When Ever was placed with Corkran, she was aware that he had Down syndrome, however, it was not until after he was placed under her care that she found out that he was autistic.

Autism is defined as a spectrum disorder that refers to a broad range of conditions involving social skills, repetitive behaviors, speech and nonverbal communication. It affects about 1 in 54 children in the U.S., according to the Centers for Disease Control and Prevention.

Before Ever’s diagnosis, Corkran noticed he would engage in unusual behavior, like banging his chin on his bed or on the table or bouncing on his bed uncontrollably.

Additionally, she said he had difficulty using his hands, and she would have to bathe and dress him.

Those behaviors aside, she focused on his happy disposition, which helped influence her decision to adopt him.

“He was so friendly and seemed to adjust very well in the household, and everybody really liked him and looked out for him,” said Corkran, who once owned a boutique but now dedicates her time to working with special needs children out of her home.

She recalled one summer in particular when she took Ever on his first trip to the beach.

After rinsing him off at the end of a day, Corkran said she had to chase after him when he took off again for the water.

“That was hilarious, he just wanted [to be] back in the water and back on the beach,” she said.

Since Ever’s arrival, Corkran, who has been licensed as a foster parent with The Arc Baltimore for about three decades, has seen improvements in his behavior and development.

Now, he can bathe and dress himself, make his bed and prepare his breakfast.

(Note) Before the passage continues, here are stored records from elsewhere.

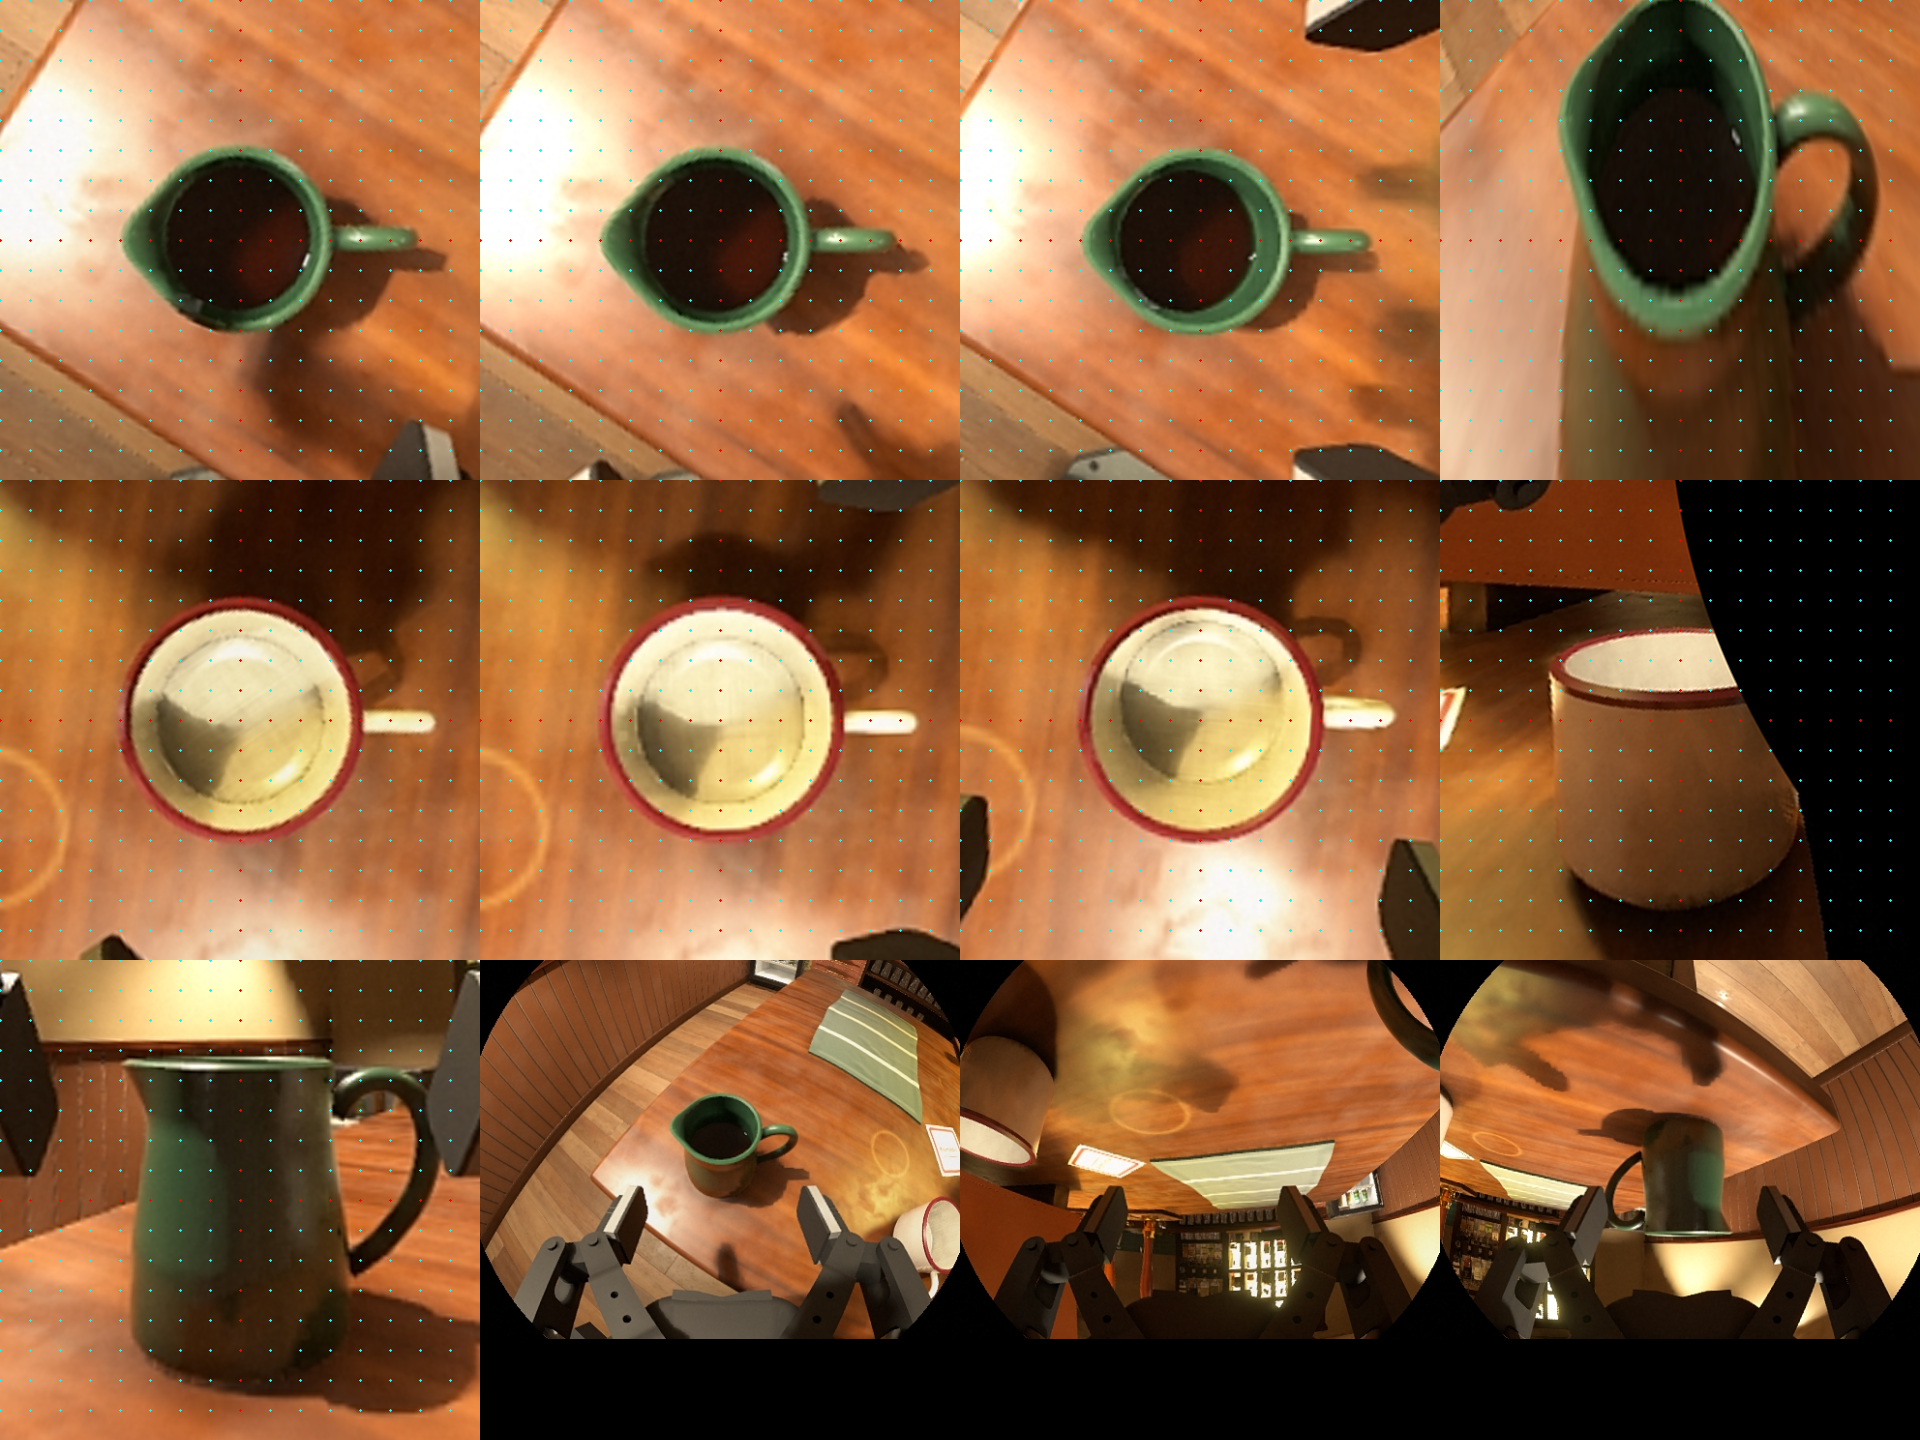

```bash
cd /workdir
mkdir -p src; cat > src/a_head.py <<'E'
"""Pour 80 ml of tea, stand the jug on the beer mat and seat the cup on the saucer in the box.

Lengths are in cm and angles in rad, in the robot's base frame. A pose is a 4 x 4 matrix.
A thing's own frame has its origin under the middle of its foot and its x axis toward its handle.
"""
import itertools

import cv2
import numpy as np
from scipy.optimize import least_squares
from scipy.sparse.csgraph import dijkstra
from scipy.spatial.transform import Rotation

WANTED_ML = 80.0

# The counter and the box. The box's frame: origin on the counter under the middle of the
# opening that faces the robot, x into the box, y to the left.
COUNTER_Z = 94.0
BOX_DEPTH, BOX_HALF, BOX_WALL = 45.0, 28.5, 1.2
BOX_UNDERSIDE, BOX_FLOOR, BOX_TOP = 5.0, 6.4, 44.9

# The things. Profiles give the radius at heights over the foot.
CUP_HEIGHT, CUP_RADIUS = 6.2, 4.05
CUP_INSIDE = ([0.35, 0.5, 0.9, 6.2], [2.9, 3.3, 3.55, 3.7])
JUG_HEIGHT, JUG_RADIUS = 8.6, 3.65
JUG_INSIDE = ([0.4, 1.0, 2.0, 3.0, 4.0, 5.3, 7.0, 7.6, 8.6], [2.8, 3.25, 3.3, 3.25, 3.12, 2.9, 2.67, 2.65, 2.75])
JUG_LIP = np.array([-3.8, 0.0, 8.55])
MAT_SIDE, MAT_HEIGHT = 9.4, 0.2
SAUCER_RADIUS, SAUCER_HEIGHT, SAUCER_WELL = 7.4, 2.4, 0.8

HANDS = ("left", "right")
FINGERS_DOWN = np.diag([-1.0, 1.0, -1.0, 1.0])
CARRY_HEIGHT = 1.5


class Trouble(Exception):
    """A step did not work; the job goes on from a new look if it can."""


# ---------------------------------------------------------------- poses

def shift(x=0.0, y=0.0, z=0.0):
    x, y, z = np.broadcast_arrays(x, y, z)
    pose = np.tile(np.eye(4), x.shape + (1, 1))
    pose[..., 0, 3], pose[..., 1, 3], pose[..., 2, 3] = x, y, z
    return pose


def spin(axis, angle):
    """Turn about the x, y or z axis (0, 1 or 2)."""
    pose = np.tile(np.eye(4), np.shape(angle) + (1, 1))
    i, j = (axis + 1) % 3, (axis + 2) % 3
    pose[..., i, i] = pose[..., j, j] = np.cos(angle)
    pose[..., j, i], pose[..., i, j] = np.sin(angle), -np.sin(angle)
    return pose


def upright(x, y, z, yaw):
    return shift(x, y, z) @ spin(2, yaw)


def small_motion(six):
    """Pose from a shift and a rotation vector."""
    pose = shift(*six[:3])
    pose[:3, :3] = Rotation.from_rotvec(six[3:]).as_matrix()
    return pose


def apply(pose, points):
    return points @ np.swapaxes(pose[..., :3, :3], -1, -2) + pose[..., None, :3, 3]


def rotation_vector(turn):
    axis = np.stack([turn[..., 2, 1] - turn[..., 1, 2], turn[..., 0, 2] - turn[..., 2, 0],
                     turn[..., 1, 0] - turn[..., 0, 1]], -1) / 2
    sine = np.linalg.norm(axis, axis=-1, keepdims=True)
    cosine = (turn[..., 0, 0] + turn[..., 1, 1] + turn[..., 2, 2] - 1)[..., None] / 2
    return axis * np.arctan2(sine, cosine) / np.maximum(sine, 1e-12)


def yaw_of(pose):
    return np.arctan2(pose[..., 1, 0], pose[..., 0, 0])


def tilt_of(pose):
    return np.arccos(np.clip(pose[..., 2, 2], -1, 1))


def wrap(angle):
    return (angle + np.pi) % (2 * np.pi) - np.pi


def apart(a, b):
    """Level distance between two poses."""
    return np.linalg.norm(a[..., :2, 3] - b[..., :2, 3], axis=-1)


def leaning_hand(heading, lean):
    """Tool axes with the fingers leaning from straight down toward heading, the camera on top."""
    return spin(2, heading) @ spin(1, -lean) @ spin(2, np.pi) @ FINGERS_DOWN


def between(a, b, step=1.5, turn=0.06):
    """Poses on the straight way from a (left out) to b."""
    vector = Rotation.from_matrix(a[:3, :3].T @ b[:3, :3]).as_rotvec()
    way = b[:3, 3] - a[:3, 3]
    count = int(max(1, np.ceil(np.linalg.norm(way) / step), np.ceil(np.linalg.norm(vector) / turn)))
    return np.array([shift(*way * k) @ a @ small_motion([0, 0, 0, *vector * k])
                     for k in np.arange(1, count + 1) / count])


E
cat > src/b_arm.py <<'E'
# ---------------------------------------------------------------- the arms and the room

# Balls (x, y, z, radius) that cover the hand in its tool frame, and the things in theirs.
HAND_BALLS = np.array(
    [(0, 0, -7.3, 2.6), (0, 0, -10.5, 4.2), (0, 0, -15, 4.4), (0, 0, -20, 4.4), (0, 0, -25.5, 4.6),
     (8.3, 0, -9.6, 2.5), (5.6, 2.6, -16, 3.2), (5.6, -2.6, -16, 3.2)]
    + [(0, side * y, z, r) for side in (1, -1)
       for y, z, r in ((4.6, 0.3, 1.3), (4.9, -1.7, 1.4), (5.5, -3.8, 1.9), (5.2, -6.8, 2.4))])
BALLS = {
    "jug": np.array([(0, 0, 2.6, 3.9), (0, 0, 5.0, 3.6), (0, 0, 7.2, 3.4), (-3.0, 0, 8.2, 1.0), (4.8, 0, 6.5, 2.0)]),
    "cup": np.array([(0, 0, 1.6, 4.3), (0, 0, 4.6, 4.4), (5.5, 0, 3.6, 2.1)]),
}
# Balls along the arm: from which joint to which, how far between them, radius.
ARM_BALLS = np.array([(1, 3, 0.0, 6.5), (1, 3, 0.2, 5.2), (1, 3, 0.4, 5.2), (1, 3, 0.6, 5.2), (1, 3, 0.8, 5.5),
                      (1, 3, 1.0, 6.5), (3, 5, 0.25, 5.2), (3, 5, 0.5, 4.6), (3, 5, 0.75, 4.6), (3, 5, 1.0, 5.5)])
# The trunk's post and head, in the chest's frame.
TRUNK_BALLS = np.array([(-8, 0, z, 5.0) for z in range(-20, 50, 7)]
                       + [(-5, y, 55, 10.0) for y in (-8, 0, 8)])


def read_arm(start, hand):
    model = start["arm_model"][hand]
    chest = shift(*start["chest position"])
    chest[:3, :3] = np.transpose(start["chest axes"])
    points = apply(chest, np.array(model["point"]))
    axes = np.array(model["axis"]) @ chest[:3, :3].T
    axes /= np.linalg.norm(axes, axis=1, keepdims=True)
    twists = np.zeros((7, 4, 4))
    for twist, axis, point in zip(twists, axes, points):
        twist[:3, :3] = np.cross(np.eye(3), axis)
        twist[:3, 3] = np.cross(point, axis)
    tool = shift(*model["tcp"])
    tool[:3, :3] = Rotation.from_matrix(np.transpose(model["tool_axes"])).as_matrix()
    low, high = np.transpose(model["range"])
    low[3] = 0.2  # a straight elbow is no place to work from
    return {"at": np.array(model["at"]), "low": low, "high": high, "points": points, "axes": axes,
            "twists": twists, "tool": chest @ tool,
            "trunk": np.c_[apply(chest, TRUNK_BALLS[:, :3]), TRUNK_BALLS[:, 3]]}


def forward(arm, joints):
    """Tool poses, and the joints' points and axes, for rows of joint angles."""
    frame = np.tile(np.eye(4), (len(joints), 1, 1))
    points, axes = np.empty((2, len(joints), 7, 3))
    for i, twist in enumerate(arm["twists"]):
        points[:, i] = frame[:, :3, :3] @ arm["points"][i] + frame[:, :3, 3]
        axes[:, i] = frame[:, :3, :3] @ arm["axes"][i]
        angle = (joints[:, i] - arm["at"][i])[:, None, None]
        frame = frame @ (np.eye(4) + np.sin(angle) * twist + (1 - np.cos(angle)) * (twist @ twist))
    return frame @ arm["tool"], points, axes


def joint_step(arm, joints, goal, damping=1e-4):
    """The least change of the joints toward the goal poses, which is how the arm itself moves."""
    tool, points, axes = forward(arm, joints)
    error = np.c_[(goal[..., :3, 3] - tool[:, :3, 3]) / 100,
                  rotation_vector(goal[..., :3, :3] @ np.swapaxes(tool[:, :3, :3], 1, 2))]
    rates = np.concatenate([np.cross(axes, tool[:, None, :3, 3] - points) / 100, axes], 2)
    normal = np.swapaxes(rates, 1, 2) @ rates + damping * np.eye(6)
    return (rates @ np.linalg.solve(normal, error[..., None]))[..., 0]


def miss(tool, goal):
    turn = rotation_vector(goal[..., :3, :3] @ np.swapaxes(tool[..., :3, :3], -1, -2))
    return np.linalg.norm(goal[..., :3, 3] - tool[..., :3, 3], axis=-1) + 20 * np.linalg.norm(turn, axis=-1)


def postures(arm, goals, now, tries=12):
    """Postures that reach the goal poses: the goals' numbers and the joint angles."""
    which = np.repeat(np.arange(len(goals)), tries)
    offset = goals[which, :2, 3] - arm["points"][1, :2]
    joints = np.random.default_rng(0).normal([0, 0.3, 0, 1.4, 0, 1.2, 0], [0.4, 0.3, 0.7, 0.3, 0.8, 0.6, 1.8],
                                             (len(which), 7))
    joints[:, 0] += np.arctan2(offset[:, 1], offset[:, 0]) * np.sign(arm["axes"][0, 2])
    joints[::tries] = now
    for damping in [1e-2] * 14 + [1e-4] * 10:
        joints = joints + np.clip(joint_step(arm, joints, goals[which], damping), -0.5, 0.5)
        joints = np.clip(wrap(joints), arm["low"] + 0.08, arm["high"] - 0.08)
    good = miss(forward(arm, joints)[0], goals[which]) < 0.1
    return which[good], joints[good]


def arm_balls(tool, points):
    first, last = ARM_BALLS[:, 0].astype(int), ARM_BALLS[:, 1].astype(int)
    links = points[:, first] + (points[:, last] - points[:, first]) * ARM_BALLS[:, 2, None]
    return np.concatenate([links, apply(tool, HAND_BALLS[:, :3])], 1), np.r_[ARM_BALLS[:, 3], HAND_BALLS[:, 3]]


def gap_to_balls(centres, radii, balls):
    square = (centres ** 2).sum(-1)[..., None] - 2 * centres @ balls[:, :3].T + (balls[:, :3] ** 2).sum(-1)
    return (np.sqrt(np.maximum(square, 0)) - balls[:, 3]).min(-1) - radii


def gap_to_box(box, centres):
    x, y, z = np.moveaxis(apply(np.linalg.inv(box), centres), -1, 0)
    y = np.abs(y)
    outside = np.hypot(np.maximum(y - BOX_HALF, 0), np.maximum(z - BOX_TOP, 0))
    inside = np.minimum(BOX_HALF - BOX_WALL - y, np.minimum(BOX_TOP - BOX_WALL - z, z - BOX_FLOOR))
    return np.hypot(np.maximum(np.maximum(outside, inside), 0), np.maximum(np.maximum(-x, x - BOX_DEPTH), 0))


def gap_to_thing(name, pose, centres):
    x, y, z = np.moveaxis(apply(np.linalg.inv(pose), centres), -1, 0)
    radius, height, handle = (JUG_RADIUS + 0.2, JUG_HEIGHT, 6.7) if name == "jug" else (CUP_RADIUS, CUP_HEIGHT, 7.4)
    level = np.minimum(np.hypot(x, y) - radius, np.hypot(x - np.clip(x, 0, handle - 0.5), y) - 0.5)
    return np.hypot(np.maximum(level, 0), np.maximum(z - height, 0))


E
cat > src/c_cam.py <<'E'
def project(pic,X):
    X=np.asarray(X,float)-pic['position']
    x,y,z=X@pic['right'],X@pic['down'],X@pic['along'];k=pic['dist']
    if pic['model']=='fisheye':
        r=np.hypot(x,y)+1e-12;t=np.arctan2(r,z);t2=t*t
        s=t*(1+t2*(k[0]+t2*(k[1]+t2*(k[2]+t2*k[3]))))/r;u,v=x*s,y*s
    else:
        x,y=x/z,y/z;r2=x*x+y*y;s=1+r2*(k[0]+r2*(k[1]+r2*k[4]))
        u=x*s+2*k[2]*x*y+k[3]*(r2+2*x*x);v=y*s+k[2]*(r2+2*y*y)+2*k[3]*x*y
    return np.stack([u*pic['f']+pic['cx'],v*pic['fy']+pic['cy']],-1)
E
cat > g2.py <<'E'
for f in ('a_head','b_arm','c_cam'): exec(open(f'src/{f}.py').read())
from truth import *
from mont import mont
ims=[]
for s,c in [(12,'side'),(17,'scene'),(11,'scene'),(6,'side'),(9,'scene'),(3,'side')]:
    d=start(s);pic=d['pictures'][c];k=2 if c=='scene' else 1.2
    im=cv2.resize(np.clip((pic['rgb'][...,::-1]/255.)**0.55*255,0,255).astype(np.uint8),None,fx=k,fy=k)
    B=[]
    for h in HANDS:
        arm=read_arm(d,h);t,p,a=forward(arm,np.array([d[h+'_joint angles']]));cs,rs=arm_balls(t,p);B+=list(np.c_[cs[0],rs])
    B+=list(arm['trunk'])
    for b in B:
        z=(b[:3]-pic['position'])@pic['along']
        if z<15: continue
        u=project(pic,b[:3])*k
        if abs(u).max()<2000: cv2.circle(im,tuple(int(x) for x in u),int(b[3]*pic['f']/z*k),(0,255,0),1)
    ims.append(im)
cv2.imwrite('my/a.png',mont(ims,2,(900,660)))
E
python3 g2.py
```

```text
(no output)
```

Still, since most schools are no longer meeting in person due to the coronavirus pandemic, she worries he will be left behind.

Ever is a sixth-grader at The William S. Baer School in Baltimore City, a public school that educates students with special needs, where he has been taking classes online and in-person twice a week.

“My concern is that if someone is not sitting right next to him, then he’s not really going to get everything that is being said, unless you make him focus on it,” Corkran said. “I think he misses out on a lot because of that.”

Post said she does not want people to underestimate Ever’s ability to learn.

“Even though he is a child that has Down syndrome, he is teachable, he is loving, and he is a very good child,” she said. “He’s a sweet, little boy and I’m so glad to have him be a part of our family as my grandson.”